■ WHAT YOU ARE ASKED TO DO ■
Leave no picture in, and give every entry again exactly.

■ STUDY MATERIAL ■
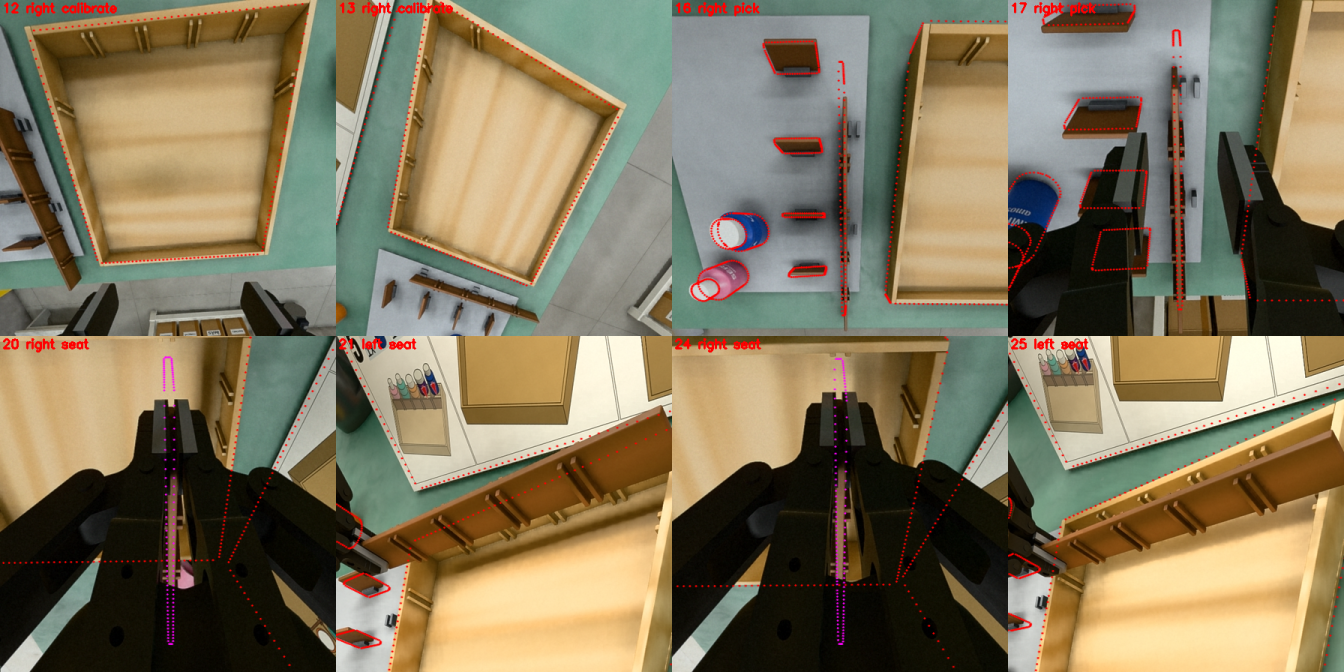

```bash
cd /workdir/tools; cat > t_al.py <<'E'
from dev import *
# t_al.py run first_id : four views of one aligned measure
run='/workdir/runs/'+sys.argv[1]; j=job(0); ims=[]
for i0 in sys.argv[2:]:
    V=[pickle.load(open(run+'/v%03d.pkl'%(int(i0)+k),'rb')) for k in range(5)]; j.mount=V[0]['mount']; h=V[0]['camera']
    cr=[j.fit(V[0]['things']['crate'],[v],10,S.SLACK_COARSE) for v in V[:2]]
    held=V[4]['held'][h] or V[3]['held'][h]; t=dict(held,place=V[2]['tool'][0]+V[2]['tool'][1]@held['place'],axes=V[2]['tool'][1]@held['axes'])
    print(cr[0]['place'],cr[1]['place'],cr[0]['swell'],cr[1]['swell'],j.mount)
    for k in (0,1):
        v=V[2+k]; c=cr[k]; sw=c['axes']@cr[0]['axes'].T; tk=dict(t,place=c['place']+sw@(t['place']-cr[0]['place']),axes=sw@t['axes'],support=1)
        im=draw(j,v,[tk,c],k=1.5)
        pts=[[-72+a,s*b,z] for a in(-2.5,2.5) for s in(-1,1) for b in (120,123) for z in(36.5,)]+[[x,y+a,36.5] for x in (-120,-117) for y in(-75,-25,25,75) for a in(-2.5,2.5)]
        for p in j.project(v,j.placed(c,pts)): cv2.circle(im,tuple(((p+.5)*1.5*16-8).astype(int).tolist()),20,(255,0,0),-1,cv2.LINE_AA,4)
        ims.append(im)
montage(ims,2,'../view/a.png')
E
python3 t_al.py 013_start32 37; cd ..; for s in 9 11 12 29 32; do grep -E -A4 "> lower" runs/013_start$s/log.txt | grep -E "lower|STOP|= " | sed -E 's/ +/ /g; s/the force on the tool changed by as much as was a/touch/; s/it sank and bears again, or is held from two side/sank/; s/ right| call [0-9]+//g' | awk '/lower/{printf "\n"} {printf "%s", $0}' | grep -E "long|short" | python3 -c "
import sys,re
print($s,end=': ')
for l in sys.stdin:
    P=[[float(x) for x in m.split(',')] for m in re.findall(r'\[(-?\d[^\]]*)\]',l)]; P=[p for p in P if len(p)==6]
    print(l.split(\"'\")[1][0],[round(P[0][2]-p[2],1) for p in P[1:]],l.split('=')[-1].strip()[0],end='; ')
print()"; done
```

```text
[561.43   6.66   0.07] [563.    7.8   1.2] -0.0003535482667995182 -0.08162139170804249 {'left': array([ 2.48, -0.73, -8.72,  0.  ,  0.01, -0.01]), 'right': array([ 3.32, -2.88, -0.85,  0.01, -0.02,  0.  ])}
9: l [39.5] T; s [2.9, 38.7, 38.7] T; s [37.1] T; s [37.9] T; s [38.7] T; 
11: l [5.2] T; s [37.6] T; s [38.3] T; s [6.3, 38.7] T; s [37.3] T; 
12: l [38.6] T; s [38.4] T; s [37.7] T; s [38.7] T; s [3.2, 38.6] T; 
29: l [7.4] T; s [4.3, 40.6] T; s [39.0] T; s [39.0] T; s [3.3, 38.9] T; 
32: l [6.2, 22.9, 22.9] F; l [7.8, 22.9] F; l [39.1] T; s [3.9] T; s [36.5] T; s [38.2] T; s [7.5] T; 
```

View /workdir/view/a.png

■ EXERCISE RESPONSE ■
```bash
cd /workdir/tools; cat > t_al.py <<'E'
from dev import *
# t_al.py run first_id : four views of one aligned measure
run='/workdir/runs/'+sys.argv[1]; j=job(0); ims=[]
for i0 in sys.argv[2:]:
    V=[pickle.load(open(run+'/v%03d.pkl'%(int(i0)+k),'rb')) for k in range(5)]; j.mount=V[0]['mount']; h=V[0]['camera']
    cr=[j.fit(V[0]['things']['crate'],[v],10,S.SLACK_COARSE) for v in V[:2]]
    held=V[4]['held'][h] or V[3]['held'][h]; t=dict(held,place=V[2]['tool'][0]+V[2]['tool'][1]@held['place'],axes=V[2]['tool'][1]@held['axes'])
    print(cr[0]['place'],cr[1]['place'],cr[0]['swell'],cr[1]['swell'],j.mount)
    for k in (0,1):
        v=V[2+k]; c=cr[k]; sw=c['axes']@cr[0]['axes'].T; tk=dict(t,place=c['place']+sw@(t['place']-cr[0]['place']),axes=sw@t['axes'],support=1)
        im=draw(j,v,[tk,c],k=1.5)
        pts=[[-72+a,s*b,z] for a in(-2.5,2.5) for s in(-1,1) for b in (120,123) for z in(36.5,)]+[[x,y+a,36.5] for x in (-120,-117) for y in(-75,-25,25,75) for a in(-2.5,2.5)]
        for p in j.project(v,j.placed(c,pts)): cv2.circle(im,tuple(((p+.5)*1.5*16-8).astype(int).tolist()),20,(255,0,0),-1,cv2.LINE_AA,4)
        ims.append(im)
montage(ims,2,'../view/a.png')
E
python3 t_al.py 013_start32 37; cd ..; for s in 9 11 12 29 32; do grep -E -A4 "> lower" runs/013_start$s/log.txt | grep -E "lower|STOP|= " | sed -E 's/ +/ /g; s/the force on the tool changed by as much as was a/touch/; s/it sank and bears again, or is held from two side/sank/; s/ right| call [0-9]+//g' | awk '/lower/{printf "\n"} {printf "%s", $0}' | grep -E "long|short" | python3 -c "
import sys,re
print($s,end=': ')
for l in sys.stdin:
    P=[[float(x) for x in m.split(',')] for m in re.findall(r'\[(-?\d[^\]]*)\]',l)]; P=[p for p in P if len(p)==6]
    print(l.split(\"'\")[1][0],[round(P[0][2]-p[2],1) for p in P[1:]],l.split('=')[-1].strip()[0],end='; ')
print()"; done
```

```text
[561.43   6.66   0.07] [563.    7.8   1.2] -0.0003535482667995182 -0.08162139170804249 {'left': array([ 2.48, -0.73, -8.72,  0.  ,  0.01, -0.01]), 'right': array([ 3.32, -2.88, -0.85,  0.01, -0.02,  0.  ])}
9: l [39.5] T; s [2.9, 38.7, 38.7] T; s [37.1] T; s [37.9] T; s [38.7] T; 
11: l [5.2] T; s [37.6] T; s [38.3] T; s [6.3, 38.7] T; s [37.3] T; 
12: l [38.6] T; s [38.4] T; s [37.7] T; s [38.7] T; s [3.2, 38.6] T; 
29: l [7.4] T; s [4.3, 40.6] T; s [39.0] T; s [39.0] T; s [3.3, 38.9] T; 
32: l [6.2, 22.9, 22.9] F; l [7.8, 22.9] F; l [39.1] T; s [3.9] T; s [36.5] T; s [38.2] T; s [7.5] T; 
```

View /workdir/view/a.png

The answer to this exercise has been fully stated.